Accessibility links

Breaking News
News

Zambian Project Turns Poachers into Jewelers


Turning weapons into jewelry – that’s one of the goals of an NGO that is helping Zambian poachers become jewelers. The raw materials are 750 confiscated firearms and 40,000 wire snares used to capture endangered wildlife. The project is sponsored by the group Community Markets for Conservation, based in New York, under the auspices of Wildlife Conservation Society International. Voice of America English to Africa reporter Danstan Kaunda in Lusaka says one-time poachers in Luangwa Valley, along the borders of Malawi and Mozambique, are now making necklaces, bracelets, anklets and earrings.

Unlike ordinary jewelry, this uses steel wires that, when made into a loop, formed deadly snares used to kill endangered animals. Today, the wires are beaded with wild fruit seeds and put to an entirely different use.

They’ll hang around women’s wrists and necks – and from their ears -- as fashionable ornaments costing up to $30 a piece.

Dale Lewis is a director of the project. He says, “Generally, most of these people are poor farmers who live in these parks and they are isolated in those remote areas. Therefore, it is not easy for them to find food or market products that they produce. As a result, many of them find themselves doing things that are illegal or destructive and harmful to the natural resources [there.] “

Lewis says the jewelry has received an overwhelming response from tourists visiting Zambia. Orders are also coming in from abroad, thanks to a successful effort to market the ornaments on-line at www.Itswild.org.

Lewis also says, “We are thinking of exploring a way on how we can set up a distribution center in the United States because that’s where most requests come from. With that, I think we can [set] a high price [there] for this product, and [the profits] will be returned to the community conservation programs.”

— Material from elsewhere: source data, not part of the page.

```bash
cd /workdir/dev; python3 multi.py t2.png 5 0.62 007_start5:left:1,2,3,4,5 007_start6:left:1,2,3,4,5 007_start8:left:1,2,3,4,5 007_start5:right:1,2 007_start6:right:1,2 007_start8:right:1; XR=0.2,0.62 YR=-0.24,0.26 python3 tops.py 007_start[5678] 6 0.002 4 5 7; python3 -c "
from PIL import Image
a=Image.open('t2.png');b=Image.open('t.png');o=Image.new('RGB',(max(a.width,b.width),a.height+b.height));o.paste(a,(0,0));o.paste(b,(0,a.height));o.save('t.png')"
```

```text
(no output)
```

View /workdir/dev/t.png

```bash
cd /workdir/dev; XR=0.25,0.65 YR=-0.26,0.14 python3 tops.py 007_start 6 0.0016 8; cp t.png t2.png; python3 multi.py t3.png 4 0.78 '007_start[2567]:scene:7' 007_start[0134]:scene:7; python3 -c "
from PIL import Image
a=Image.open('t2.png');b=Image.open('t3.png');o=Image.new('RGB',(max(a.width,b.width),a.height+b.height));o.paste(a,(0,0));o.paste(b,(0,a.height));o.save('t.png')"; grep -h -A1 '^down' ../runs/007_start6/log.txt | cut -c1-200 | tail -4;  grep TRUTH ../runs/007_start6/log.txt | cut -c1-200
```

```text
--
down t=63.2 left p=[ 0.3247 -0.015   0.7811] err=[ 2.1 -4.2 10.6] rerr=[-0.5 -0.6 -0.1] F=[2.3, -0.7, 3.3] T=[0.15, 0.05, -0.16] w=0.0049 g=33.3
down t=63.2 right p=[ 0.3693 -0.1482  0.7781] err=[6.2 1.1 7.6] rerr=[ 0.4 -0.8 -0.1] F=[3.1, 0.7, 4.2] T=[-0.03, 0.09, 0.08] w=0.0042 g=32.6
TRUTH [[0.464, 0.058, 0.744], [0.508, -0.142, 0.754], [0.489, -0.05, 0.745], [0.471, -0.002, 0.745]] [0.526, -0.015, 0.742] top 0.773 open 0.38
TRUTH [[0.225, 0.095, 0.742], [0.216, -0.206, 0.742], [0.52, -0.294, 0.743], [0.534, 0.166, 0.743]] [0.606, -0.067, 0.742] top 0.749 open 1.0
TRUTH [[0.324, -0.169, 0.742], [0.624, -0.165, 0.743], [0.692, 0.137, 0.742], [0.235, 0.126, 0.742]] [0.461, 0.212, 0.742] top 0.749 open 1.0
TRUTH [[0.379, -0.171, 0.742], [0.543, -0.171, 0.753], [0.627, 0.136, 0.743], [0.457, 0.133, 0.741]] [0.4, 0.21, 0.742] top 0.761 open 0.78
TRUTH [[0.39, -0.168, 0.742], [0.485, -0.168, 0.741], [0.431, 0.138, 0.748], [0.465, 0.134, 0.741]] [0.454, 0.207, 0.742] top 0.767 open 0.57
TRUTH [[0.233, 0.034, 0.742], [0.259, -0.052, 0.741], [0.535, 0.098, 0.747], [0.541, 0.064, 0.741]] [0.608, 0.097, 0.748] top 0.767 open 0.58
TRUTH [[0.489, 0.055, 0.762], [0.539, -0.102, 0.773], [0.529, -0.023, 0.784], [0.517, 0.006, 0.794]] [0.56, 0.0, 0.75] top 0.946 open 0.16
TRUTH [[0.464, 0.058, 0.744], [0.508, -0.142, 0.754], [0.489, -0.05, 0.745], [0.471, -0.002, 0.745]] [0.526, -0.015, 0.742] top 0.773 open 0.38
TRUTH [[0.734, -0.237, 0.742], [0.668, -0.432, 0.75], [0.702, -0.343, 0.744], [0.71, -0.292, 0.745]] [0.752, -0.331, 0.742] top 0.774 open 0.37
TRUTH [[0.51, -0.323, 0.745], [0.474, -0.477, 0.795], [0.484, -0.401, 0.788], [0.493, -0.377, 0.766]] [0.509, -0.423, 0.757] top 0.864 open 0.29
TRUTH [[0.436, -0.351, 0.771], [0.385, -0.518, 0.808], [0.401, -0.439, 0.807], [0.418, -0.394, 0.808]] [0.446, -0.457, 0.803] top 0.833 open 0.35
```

In most African cultures, women wear beads for many reasons – from courtship to solemn occasions like funerals. Evanet Chilombe sells jewelry and says, ”I have been in this business two years now. It is sustainable and profitable. And now most of the Zambian women are also getting interested in buying our products, [rather] than buying cheap things made in Asia.”

The ornaments cost between $15 and $30 apiece. Many of them are sold to tourists but some Zambian women also manage to purchase one or two of the pieces. So far, the project has raised more than $300,000 for supporting rural communities and protecting wildlife.

The project also teaches poachers alternative ways to make money, such as fish farming, bee keeping, organic farming, and carpentry.

Zambia’s Luangwa Valley has one of Africa’s greatest wildlife ecosystems. But in recent years poaching has almost driven the black rhino into extinction and cut the elephant population by half.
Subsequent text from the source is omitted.